On April 23, 1995, Hays bought two MarkAir plane tickets in Denver for himself and Walton. Their destination: Dallas. They brought with them a large duffel bag, rope, tools, and dark clothes. When they arrived at D/FW Airport, Hays paid more than $300 to get his Chevy pickup out of long-term parking–left there the last time he had visited his girlfriend in Dallas.

The men drove the truck to the Holiday Inn, where they spent the night. Walton testified that Hays had asked him to wake him at 4 a.m. “I kind of lounged for a while; I stayed up for a while playing a little arcade game on the hotel TV,” Walton said. “I called my girlfriend in Downey, California, and talked to her for about an hour.” As ordered, he woke Hays shortly before 4. They dressed and headed for the Eckerd store. Hays knew the route by heart; he had cased the place on previous stops in Dallas.

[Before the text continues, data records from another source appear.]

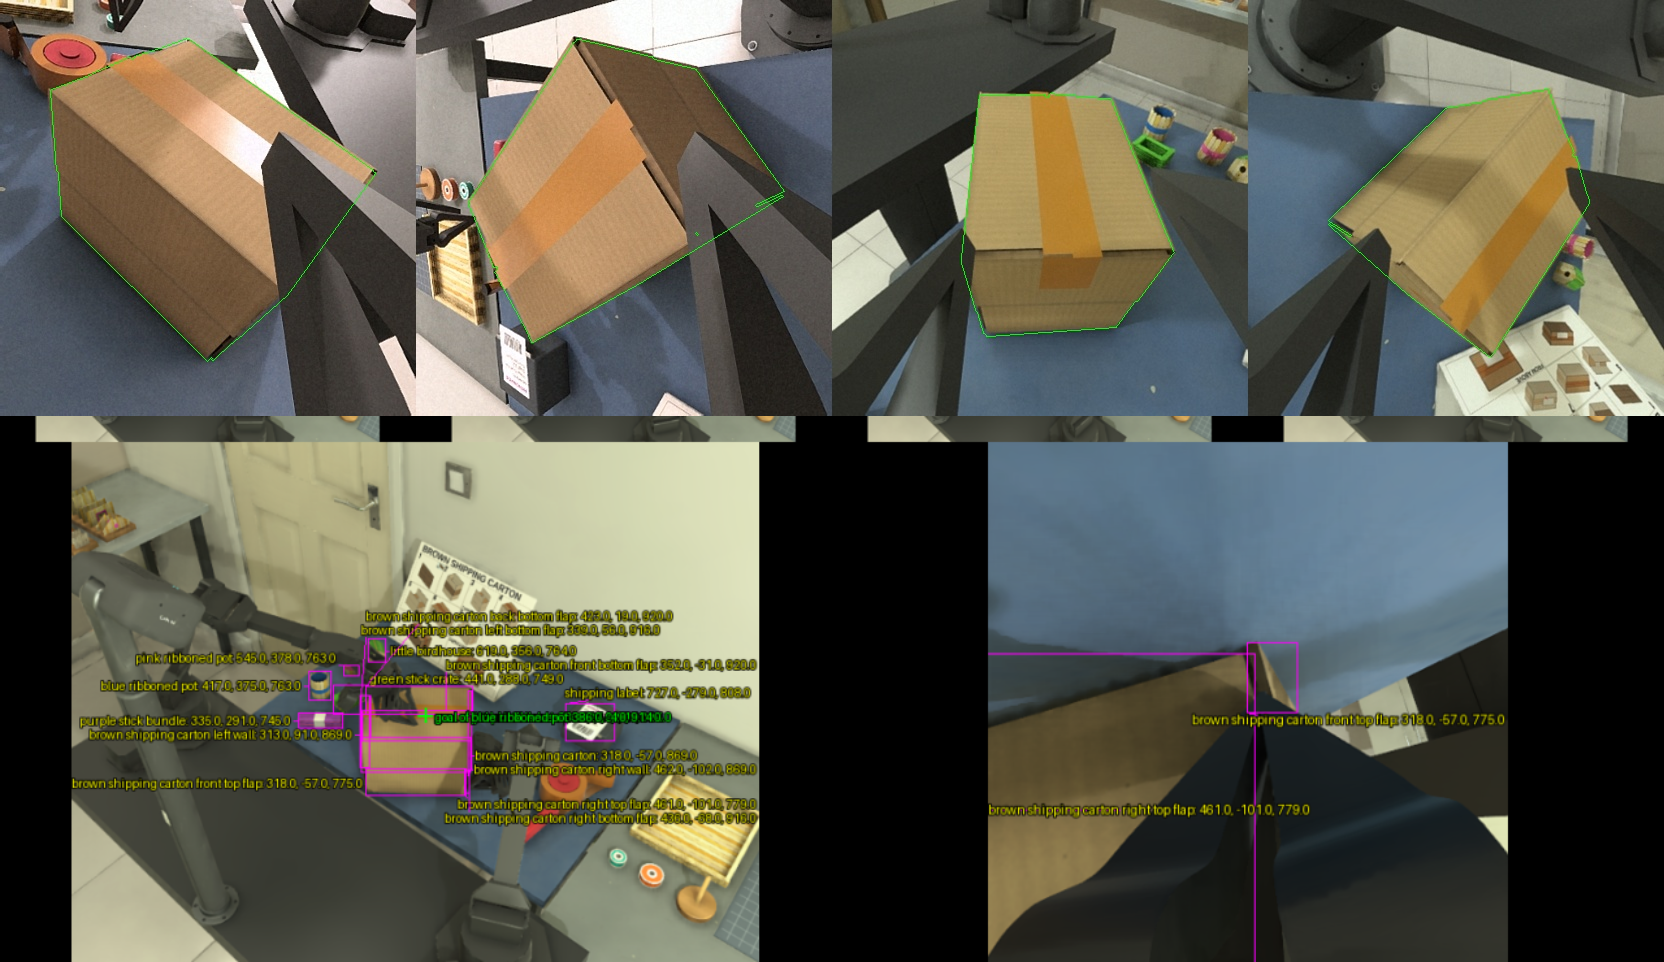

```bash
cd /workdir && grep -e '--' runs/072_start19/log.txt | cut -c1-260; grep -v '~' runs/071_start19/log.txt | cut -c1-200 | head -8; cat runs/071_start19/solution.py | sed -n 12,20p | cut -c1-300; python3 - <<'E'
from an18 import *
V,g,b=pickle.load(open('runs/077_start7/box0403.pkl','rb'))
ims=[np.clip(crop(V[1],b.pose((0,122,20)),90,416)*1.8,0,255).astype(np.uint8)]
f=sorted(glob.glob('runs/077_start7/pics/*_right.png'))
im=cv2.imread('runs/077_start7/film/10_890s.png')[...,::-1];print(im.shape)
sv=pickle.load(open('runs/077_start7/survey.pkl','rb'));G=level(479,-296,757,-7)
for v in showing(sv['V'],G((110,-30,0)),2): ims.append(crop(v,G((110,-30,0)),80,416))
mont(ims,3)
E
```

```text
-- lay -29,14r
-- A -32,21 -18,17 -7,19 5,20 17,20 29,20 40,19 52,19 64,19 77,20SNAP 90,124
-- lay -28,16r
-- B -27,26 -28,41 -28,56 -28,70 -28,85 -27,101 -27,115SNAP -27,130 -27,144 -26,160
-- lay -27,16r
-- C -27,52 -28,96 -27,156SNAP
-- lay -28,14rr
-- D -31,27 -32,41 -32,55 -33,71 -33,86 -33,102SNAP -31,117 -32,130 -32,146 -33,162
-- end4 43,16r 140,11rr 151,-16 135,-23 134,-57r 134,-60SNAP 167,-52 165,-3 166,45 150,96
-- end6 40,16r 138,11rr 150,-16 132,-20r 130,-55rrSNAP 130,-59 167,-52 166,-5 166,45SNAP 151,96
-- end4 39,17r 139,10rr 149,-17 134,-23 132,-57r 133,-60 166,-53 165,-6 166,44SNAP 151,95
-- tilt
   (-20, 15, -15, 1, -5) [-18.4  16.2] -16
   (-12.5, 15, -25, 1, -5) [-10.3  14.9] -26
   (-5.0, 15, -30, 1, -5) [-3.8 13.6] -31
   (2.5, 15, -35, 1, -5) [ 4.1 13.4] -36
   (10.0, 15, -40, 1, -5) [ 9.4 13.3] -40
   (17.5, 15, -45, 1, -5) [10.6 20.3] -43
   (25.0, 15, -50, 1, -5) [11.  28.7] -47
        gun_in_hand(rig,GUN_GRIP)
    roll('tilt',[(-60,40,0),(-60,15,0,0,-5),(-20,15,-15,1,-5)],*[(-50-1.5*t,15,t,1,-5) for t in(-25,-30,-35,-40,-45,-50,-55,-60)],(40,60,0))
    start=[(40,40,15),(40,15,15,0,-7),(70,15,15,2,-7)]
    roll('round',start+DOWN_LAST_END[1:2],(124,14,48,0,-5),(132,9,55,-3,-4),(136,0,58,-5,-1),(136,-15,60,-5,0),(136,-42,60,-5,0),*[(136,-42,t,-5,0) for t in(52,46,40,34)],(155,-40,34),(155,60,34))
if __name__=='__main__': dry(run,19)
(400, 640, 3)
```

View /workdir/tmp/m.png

They managed to pull off the heist. It might have been perfect, but for one hitch. Back at the Holiday Inn, as Hays began to pull the cash from the zipper bags, he found it: a tiny tracking device implanted in a stack of dollar bills. “Mark said, ‘Oh man! It’s a tracker!'” Walton testified. “And about that time, I heard a helicopter.”

Hays had shed his coveralls, but was shoeless. Frenzied, he ran to the door and told Walton he was going out to destroy the tracker, and would return for him in two minutes.

But that was the last Walton saw of Hays until the trial. “I got to pacing a while. Mark didn’t come back,” Walton testified. “I peeked out the door, and more and more police were out there. I ducked down and did like a little frog walk along the balcony. I got down to the ground and I saw a man cleaning the pool. I was going to take off my clothes and jump in. And then I decided it wasn’t a good idea.”

Minutes later, Dallas police caught up with Walton. He had scaled a fence and was soaked to his chest from a murky canal he had waded through while trying to escape. After telling a long series of lies to interrogating officers, Walton finally implicated Hays–he knew him by one of his 16 aliases, Malcolm Fox–in the Eckerd hold-up. Walton and Hays were both indicted on four counts: conspiracy to commit robbery; aiding and abetting a robbery; using a firearm in the commission of a crime; and traveling interstate with the intention of committing a violent crime.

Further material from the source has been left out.